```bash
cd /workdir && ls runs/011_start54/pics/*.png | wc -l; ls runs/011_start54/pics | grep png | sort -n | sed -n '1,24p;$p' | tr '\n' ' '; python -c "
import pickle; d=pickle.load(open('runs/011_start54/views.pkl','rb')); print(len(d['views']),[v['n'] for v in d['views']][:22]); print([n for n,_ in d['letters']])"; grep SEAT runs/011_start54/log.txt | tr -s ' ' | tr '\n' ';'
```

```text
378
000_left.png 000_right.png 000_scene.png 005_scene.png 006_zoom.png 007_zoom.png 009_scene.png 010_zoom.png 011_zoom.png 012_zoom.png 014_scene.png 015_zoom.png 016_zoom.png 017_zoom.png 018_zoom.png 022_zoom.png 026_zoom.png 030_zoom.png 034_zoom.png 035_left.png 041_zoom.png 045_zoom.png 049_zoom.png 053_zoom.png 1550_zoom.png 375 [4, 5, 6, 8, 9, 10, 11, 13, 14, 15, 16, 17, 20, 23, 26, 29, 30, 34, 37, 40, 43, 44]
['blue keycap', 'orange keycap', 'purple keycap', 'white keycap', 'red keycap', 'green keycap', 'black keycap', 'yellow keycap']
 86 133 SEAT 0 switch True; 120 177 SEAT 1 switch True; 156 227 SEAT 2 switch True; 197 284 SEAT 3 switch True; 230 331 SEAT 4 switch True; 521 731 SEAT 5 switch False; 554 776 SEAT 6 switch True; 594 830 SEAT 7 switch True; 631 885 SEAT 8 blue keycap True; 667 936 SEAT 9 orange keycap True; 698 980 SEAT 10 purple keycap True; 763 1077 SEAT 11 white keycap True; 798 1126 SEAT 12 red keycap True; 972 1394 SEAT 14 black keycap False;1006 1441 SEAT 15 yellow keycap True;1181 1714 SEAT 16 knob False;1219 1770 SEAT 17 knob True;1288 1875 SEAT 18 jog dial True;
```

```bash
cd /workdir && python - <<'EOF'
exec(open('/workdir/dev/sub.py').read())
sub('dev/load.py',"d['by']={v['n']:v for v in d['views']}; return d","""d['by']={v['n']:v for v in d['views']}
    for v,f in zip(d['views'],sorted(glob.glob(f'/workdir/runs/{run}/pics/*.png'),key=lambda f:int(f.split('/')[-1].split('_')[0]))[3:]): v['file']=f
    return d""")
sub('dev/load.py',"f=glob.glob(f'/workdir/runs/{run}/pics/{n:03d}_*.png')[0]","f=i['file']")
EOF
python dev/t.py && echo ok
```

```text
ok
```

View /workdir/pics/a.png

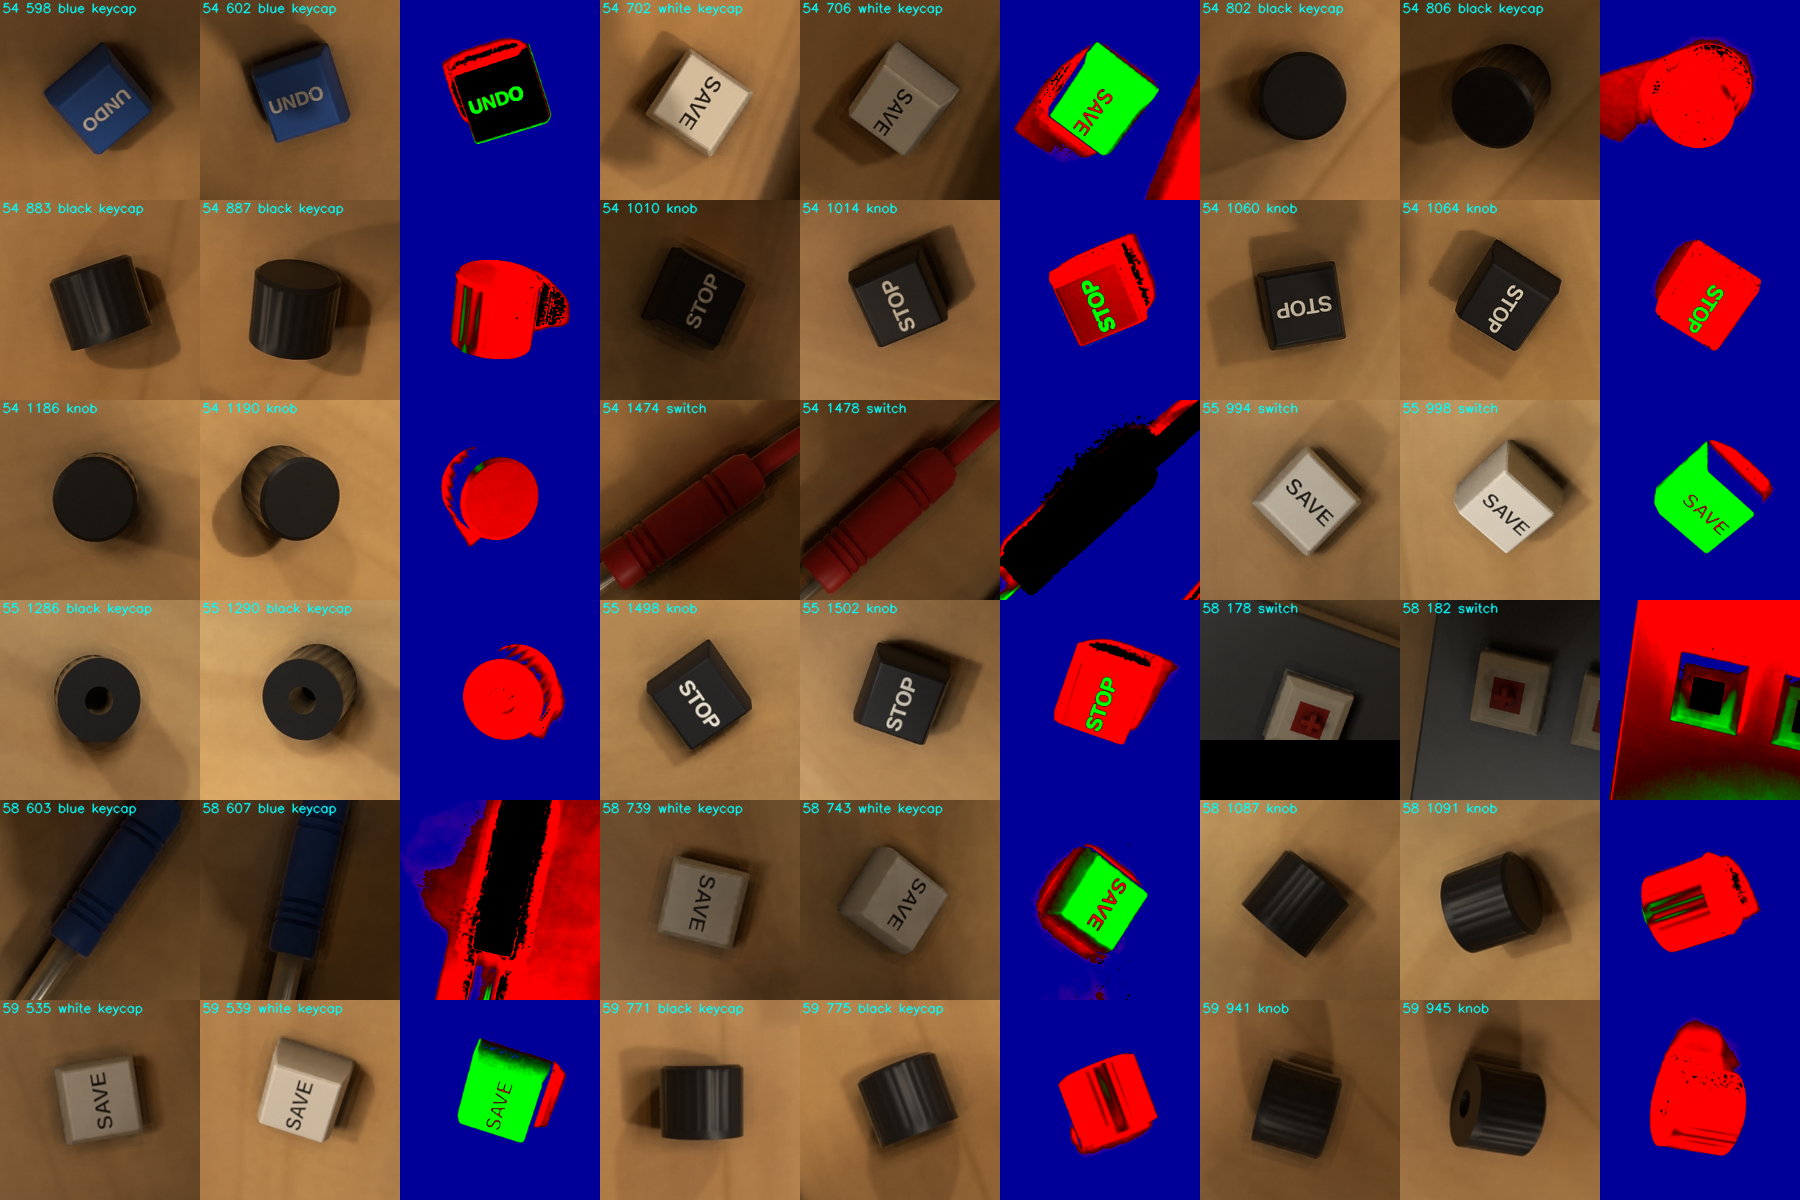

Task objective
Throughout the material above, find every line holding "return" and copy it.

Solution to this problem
sub('dev/load.py',"d['by']={v['n']:v for v in d['views']}; return d","""d['by']={v['n']:v for v in d['views']}
    return d""")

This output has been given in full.